7. Challenges in Using Generative AI
- Data Quality: Poor data leads to irrelevant outputs.
- Bias in AI: Training data must represent diverse audiences.
- Computational Resources: High-quality generative AI requires significant processing power.
- Skill Gaps: Teams need to interpret outputs and adjust campaigns effectively.
Addressing these challenges ensures generative AI delivers maximum value for marketing campaigns.
8. Future Trends in Generative AI Marketing
- Increased adoption of AI for UGC Videos in campaigns
- Real-time content generation for social media trends
- Hybrid strategies combining generative AI with predictive AI for campaign optimization
- Enhanced personalization in influencer marketing India
Brands partnering with platforms like Hobo.Video can stay ahead by integrating AI tools intelligently, balancing creativity and data-driven decision-making.
Conclusion : Key Takeaways
- Generative AI is most effective when fed structured and unstructured data from customer interactions, trends, and multimedia sources.
- Combining historical campaign data with market insights enhances content quality.
- Best practices include segmentation, personalization, and content diversity for AI-driven campaigns.
- Platforms like Hobo.Video make it simple to leverage AI for UGC Videos, influencer campaigns, and creative marketing strategies.
Understanding what kind of data is generative AI most suitable for empowers marketers to optimize ROI, reduce manual workload, and create campaigns that resonate.
About Hobo.Video
Hobo.Video is India’s leading AI-powered influencer marketing and UGC company. With over 2.25 million creators, it offers end-to-end campaign management designed for brand growth. The platform combines AI and human strategy for maximum ROI.
Services include:
- Influencer marketing
- UGC content creation
- Celebrity endorsements
- Product feedback and testing
- Marketplace and seller reputation management
- Regional and niche influencer campaigns
Trusted by top brands like Himalaya, Wipro, Symphony, Baidyanath, and the Good Glamm Group.

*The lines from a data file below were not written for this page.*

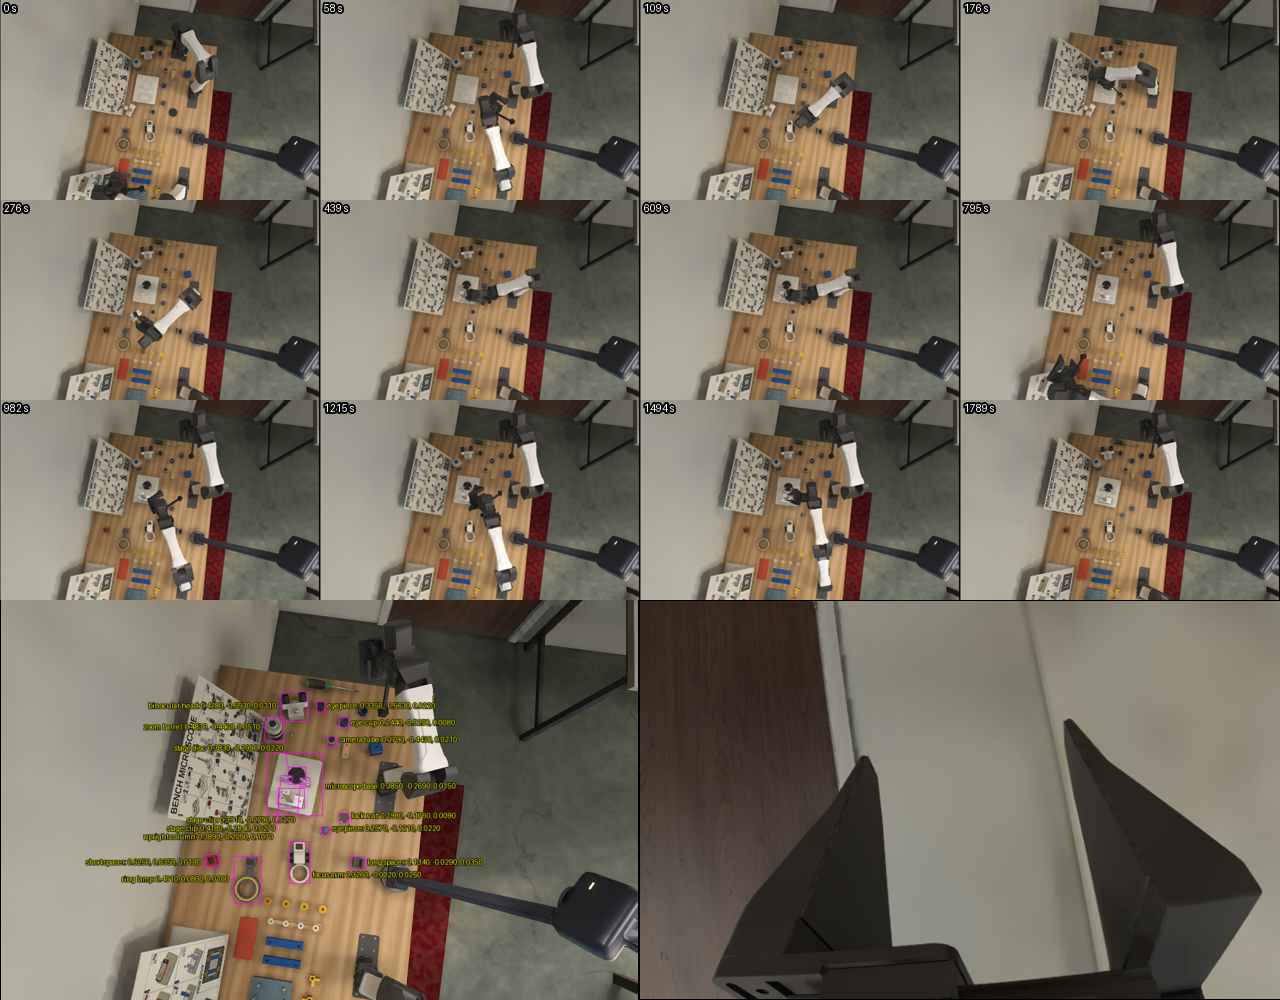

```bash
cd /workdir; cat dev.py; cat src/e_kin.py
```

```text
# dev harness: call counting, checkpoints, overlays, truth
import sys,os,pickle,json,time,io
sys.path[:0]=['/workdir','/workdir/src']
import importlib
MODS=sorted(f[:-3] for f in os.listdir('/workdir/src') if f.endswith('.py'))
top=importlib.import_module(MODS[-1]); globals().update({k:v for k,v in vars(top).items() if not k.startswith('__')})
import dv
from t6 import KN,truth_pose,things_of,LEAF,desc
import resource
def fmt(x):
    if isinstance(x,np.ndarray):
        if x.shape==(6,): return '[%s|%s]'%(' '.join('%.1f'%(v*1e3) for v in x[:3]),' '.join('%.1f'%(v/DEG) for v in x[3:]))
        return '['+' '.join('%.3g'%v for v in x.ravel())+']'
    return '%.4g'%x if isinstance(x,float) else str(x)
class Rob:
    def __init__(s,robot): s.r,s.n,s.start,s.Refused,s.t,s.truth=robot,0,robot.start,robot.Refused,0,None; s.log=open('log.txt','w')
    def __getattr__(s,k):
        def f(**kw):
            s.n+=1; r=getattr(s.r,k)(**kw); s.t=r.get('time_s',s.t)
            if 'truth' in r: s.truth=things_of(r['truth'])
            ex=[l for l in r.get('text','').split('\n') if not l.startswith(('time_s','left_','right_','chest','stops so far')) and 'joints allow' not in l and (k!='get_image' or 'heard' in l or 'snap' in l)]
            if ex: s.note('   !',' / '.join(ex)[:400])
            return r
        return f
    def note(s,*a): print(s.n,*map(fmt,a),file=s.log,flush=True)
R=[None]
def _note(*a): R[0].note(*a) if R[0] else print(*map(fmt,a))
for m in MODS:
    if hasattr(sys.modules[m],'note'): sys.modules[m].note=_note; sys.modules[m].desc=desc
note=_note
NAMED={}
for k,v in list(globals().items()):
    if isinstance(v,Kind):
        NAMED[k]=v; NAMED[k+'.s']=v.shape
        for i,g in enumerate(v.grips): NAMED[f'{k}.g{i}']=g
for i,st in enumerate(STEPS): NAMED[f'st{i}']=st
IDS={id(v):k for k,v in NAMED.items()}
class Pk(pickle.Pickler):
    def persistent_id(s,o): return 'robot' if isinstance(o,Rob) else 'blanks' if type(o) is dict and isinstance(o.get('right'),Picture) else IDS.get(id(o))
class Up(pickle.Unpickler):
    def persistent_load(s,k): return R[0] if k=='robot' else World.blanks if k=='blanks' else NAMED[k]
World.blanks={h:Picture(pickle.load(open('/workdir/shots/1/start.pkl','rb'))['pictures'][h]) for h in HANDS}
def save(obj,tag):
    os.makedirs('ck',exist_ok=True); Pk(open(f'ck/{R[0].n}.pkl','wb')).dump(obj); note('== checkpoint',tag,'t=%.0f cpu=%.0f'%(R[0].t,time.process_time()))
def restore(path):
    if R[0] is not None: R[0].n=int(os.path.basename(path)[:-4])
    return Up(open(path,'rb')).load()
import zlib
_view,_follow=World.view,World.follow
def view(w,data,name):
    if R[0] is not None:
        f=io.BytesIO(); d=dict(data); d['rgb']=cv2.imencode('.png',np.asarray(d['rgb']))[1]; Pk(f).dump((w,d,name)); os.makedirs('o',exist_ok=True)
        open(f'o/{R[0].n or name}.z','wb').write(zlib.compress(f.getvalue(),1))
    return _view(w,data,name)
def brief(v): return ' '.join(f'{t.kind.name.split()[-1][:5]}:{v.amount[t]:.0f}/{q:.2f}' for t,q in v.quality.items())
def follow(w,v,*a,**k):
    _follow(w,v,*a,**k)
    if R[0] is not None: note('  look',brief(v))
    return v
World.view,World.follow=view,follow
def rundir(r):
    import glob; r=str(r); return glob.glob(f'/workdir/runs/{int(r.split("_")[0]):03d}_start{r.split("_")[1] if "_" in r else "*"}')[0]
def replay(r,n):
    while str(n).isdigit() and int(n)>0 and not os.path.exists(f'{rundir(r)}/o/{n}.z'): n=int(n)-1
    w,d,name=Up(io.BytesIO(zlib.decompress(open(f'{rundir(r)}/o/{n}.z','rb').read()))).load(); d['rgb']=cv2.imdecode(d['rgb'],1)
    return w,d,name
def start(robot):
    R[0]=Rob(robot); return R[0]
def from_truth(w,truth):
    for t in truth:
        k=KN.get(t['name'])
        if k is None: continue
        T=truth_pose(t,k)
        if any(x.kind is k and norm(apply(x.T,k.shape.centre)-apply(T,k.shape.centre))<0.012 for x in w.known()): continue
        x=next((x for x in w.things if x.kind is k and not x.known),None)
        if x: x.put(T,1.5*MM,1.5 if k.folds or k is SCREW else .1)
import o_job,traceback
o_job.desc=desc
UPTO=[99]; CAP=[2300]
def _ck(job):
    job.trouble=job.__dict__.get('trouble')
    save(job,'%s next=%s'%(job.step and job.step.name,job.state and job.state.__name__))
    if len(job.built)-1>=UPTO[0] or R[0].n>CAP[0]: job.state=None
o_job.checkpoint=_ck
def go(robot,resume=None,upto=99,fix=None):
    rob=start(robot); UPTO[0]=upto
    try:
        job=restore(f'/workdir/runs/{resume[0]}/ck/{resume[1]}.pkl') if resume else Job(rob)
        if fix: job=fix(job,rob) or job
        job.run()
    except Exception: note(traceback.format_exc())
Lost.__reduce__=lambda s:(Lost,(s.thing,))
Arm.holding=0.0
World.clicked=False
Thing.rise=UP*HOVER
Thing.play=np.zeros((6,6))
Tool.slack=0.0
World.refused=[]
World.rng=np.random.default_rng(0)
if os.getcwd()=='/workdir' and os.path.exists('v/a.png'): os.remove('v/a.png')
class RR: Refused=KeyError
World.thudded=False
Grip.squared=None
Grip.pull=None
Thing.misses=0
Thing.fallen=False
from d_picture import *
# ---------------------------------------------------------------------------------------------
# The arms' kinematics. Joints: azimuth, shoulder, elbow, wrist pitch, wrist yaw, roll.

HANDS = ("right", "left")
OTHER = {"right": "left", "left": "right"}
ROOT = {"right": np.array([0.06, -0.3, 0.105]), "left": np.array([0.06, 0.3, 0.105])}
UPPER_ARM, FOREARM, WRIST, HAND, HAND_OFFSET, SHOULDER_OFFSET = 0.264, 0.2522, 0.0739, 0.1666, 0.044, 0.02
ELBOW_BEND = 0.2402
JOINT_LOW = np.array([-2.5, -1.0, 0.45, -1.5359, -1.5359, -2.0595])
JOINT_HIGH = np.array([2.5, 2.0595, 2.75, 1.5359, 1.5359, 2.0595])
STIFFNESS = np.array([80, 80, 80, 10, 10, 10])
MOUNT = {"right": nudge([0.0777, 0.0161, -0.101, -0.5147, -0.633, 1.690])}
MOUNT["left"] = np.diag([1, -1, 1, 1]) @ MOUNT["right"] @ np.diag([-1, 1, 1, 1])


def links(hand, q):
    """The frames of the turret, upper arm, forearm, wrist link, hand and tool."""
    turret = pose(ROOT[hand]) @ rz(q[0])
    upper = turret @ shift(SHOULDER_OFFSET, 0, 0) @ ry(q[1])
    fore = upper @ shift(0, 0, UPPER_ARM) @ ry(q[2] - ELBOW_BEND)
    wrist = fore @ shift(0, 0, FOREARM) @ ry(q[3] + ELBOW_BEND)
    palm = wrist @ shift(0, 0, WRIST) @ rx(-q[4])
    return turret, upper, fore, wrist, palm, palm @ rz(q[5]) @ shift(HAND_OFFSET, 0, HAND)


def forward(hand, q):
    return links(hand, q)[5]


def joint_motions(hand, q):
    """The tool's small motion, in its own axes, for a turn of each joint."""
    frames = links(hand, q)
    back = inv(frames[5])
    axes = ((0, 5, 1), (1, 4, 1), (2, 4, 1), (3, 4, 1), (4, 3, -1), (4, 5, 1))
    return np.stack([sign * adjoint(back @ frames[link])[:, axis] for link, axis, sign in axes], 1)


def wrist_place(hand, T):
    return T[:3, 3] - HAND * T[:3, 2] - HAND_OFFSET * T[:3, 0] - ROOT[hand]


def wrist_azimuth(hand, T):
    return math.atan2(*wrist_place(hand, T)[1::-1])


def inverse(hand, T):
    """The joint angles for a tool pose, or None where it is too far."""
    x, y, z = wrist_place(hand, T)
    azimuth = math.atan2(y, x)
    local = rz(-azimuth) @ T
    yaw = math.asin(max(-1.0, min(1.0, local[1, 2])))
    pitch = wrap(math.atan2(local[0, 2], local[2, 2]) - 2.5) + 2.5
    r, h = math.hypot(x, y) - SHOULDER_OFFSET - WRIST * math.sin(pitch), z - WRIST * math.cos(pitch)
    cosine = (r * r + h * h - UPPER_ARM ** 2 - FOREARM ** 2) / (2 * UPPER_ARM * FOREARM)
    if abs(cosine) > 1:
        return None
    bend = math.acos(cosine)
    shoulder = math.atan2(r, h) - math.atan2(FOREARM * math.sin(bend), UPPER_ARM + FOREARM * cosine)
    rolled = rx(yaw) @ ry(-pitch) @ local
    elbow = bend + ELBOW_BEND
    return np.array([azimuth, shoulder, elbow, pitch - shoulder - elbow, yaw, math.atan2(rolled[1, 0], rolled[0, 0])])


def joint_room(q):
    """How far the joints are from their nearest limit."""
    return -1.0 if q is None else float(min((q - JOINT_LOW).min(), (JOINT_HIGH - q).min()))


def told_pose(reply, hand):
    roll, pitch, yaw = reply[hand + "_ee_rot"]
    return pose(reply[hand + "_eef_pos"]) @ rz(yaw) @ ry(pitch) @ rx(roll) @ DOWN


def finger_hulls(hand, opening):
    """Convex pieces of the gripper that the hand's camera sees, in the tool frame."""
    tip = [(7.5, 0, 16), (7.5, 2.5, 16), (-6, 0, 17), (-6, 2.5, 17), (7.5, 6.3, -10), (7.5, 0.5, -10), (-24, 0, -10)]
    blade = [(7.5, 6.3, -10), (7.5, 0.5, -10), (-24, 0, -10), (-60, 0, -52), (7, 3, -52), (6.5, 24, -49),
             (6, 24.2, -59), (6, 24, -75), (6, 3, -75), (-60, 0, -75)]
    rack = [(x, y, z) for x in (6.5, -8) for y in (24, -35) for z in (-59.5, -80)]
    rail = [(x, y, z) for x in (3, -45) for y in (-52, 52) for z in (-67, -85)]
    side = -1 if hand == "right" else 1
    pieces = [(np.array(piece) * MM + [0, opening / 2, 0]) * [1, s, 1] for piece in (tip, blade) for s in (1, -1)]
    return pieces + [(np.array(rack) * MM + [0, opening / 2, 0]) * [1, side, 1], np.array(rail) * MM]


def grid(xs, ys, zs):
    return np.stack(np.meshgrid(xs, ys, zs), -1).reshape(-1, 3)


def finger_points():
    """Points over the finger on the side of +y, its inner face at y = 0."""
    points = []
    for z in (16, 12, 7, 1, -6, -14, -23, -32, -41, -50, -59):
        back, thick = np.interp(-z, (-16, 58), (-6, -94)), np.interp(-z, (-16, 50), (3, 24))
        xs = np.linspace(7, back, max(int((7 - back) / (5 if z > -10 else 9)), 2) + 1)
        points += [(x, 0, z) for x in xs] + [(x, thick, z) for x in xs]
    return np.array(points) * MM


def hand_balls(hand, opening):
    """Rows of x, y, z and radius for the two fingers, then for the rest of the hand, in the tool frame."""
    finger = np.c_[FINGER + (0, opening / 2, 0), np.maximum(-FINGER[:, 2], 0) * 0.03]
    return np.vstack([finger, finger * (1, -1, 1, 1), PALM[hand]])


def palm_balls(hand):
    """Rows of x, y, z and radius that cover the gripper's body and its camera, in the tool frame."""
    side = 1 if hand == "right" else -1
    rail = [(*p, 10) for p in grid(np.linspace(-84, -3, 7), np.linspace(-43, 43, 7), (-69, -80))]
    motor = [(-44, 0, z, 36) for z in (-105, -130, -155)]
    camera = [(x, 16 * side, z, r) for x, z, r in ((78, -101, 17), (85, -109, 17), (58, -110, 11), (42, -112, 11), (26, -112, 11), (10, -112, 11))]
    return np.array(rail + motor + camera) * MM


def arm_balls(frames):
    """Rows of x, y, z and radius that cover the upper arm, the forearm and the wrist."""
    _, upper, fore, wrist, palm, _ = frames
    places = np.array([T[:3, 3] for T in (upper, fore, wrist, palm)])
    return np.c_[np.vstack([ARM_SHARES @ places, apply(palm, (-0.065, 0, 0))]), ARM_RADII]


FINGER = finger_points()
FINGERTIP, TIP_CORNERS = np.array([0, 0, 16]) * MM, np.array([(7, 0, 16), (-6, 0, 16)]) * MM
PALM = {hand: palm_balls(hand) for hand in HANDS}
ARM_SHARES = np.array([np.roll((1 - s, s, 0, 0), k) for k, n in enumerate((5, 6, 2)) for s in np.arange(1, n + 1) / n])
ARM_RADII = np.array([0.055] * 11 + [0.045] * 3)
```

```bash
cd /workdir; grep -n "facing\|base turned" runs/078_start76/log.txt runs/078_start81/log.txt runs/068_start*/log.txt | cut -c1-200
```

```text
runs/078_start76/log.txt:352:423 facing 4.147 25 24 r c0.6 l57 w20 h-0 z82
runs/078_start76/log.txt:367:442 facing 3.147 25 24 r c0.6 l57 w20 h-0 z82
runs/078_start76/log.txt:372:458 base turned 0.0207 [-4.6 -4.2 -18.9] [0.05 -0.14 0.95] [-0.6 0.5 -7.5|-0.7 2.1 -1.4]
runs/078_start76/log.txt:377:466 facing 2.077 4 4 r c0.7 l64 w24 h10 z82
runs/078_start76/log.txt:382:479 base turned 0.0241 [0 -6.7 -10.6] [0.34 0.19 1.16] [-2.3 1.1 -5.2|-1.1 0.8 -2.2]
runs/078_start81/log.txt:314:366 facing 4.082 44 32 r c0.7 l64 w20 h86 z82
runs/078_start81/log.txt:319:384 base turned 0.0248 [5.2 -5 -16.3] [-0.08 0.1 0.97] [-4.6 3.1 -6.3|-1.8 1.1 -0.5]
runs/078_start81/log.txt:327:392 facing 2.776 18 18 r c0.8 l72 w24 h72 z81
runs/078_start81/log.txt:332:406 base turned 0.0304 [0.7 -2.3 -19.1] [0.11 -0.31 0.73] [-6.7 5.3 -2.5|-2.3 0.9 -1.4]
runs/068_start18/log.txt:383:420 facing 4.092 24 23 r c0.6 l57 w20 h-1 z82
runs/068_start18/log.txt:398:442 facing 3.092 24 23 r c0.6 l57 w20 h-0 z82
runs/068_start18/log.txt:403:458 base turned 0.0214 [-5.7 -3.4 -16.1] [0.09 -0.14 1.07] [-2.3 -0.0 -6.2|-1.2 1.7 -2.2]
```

If you’re a brand ready to break the mold and achieve hypergrowth, we’re already on your wavelength.Let’s build something powerful together.
If you’re an influencer building something big, let’s make it unstoppable.Let’s go.
FAQs
What is generative AI in marketing?
Generative AI produces new content like text, images, or videos using patterns from existing datasets.
What kind of data is generative AI most suitable for?
Structured data like purchase history and unstructured data like social posts and reviews work best.
Can generative AI create influencer content?
Yes, platforms like Hobo.Video use AI to generate UGC Videos and social content for influencer campaigns.
How does historical data help AI campaigns?
It allows generative AI to analyze what worked before and optimize new content accordingly.
What is the difference between structured and unstructured data?
Structured data is organized (e.g., spreadsheets), while unstructured data is free-form (e.g., videos, reviews).
Are AI-generated campaigns effective for Indian markets?
Yes, when tailored with local audience data, AI-driven campaigns resonate strongly in India.
How do brands measure AI content success?
Engagement rates, conversions, ROI, and sentiment analysis are common metrics.
Can AI replace creative teams?
Not fully. AI enhances human creativity, allowing teams to focus on strategy and innovation.
Which platforms help implement generative AI in marketing?
Hobo.Video offers AI influencer marketing, UGC content creation, and campaign optimization tools.
How can businesses start using generative AI effectively?
Collect clean data, segment audiences, define campaign goals, and integrate AI with influencer marketing platforms.